JPMorgan Chase & Co. (NYSE: JPM) announced a $3 million grant to Advocate Charitable Foundation to launch the Healthcare Workforce Collaborative run by Advocate Health Care that will provide healthcare-focused, skill-based training for middle-skill occupations to unemployed and underemployed populations. This grant is the largest single corporate gift in Advocate’s 20-year history as an integrated health system.

Recently, JPMorgan Chase released a Chicago Skills Gap report that determined there will be more than 14,000 middle-skill job openings every year in Chicago’s healthcare sector through 2019. These middle-skill jobs require more than a high school degree, but not a Bachelor’s degree, and the average pay is higher than the region’s living wage of $18.98/hour. The report also said that the region’s workforce doesn’t have the skills to fill these new jobs.
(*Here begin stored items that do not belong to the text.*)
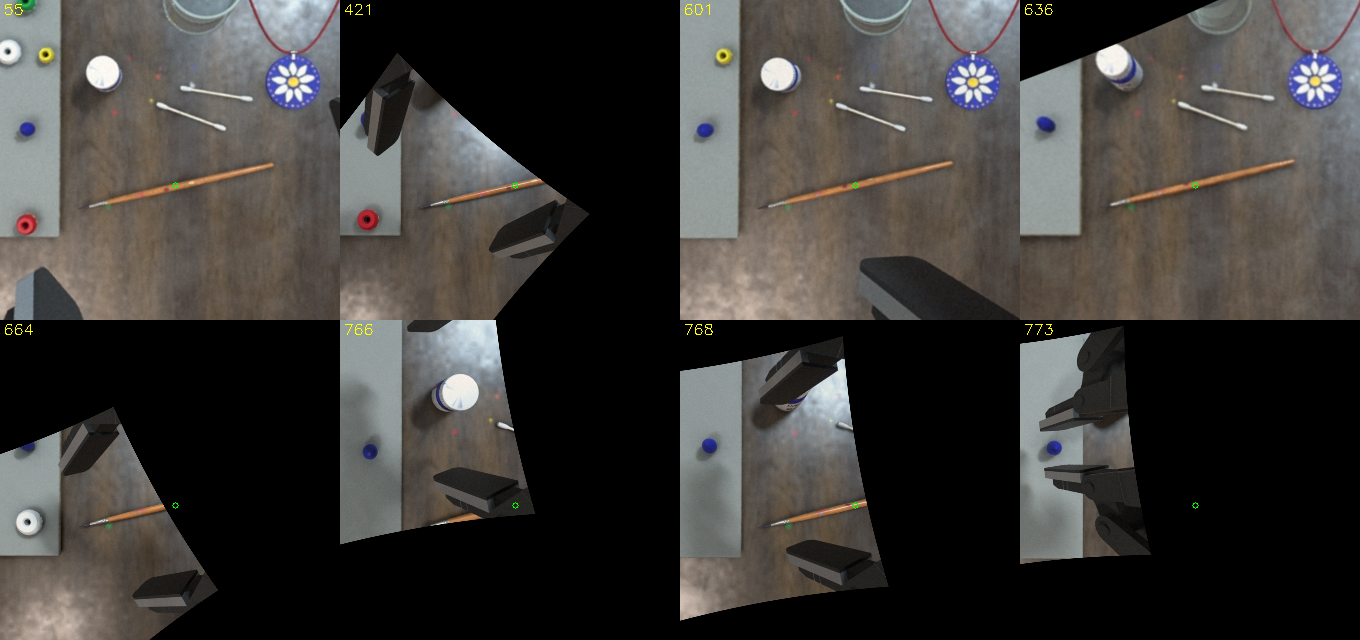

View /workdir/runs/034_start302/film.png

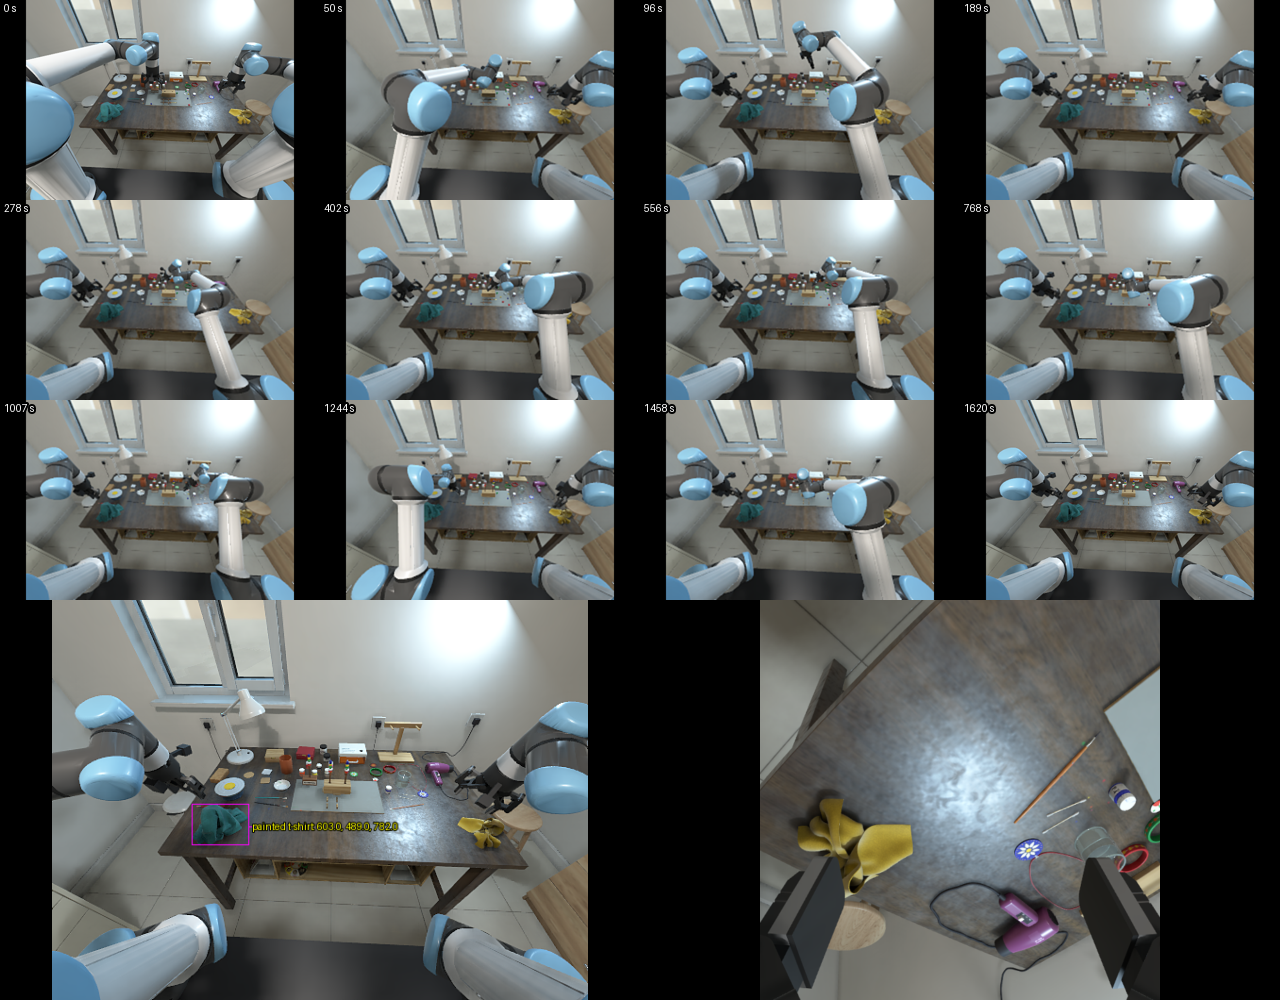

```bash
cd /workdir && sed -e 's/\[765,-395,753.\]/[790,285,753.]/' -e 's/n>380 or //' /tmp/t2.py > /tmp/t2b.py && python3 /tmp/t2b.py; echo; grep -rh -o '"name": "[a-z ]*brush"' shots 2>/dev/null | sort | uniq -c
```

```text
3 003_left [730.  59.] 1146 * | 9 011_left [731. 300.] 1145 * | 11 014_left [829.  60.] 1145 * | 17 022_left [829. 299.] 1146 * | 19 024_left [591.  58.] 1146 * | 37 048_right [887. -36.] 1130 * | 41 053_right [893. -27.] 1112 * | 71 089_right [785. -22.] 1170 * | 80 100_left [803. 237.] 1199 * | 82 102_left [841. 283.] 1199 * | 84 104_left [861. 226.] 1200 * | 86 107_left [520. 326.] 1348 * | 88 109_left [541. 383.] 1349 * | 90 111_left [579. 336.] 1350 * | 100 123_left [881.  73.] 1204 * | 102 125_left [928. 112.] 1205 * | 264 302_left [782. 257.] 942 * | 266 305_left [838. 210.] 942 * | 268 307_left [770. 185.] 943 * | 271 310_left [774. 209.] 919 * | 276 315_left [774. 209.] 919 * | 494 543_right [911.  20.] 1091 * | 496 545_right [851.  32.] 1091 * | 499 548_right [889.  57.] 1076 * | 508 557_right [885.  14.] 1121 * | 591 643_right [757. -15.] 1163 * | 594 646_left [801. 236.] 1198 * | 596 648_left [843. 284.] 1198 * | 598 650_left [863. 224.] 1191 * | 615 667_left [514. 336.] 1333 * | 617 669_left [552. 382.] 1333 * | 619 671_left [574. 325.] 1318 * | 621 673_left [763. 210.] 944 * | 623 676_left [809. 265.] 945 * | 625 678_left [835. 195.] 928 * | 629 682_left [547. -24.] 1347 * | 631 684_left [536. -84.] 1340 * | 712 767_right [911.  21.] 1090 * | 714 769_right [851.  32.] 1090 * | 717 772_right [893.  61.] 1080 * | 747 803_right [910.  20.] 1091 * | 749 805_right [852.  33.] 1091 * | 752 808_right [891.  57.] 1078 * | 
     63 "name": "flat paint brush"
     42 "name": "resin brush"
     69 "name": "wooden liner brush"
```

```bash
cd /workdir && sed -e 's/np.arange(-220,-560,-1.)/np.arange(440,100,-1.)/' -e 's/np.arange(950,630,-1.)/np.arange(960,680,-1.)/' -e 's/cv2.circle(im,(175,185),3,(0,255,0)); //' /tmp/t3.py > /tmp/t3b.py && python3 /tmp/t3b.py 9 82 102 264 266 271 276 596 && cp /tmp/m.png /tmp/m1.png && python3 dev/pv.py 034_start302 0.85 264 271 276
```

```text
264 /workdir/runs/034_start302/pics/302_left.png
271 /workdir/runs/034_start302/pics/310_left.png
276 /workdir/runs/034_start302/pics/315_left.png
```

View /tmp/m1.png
The Healthcare Workforce Collaborative will focus on four to five middle-skill healthcare occupations that include both in-patient and out-patient jobs. The program will position graduates into employment opportunities and lay the foundation for longer-term career growth. There will be four hospitals and a number of outpatient sites that engage in the program that will launch out of Advocate Trinity Hospital in the Calumet Heights neighborhood and expand after the startup phase. More than 1,000 participants will receive training over the course of the grant.

“As a continually growing organization, Advocate is increasing our need for patient service representatives, certified medical assistants, phlebotomists, home health aides, schedulers and various technicians, among other middle-skills workers,” said Kevin Brady, chief human resources officer for Advocate Health Care. “There is a limited talented pool for certain hard-to-fill positions, and it can take months to fill these openings with qualified, experienced candidates. As a not-for-profit health system, Advocate has always relied on philanthropic partnerships to fulfill our health care mission. This investment by Chase will allow us to have a more comprehensive, systematic and strategic approach to ensuring we have the workforce required to the meet health needs of the individuals, families and communities we serve.”

Healthcare makes up 23 percent of all well-paying middle-skill online job postings in the region. It is the largest private sector employer with more than 410,000 positions. Middle-skill healthcare opportunities in the Chicago area include biomedical equipment technicians for dialysis centers and medical laboratories, physical and occupational therapy assistants, surgical technologists, and health information managers. Bilingual candidates, in particular Spanish speakers, are highly sought by Chicago-area employers.

“Our Skills Gap report identified the growing opportunity gap for low-income and low-skilled workers, which is one of our greatest workforce priorities,” said Melissa Bean, Chairman of the Midwest for JPMorgan Chase. “This investment will help people gain the work skills they need to transform their lives and strengthen our region’s economy.”

The report also says that the Chicago area’s employers, workforce system and education and training providers have to work together to get our workforce ready for these new opportunities. Chicago’s JPMorgan Chase Foundation has created a workforce initiative that catalyzes this collaboration.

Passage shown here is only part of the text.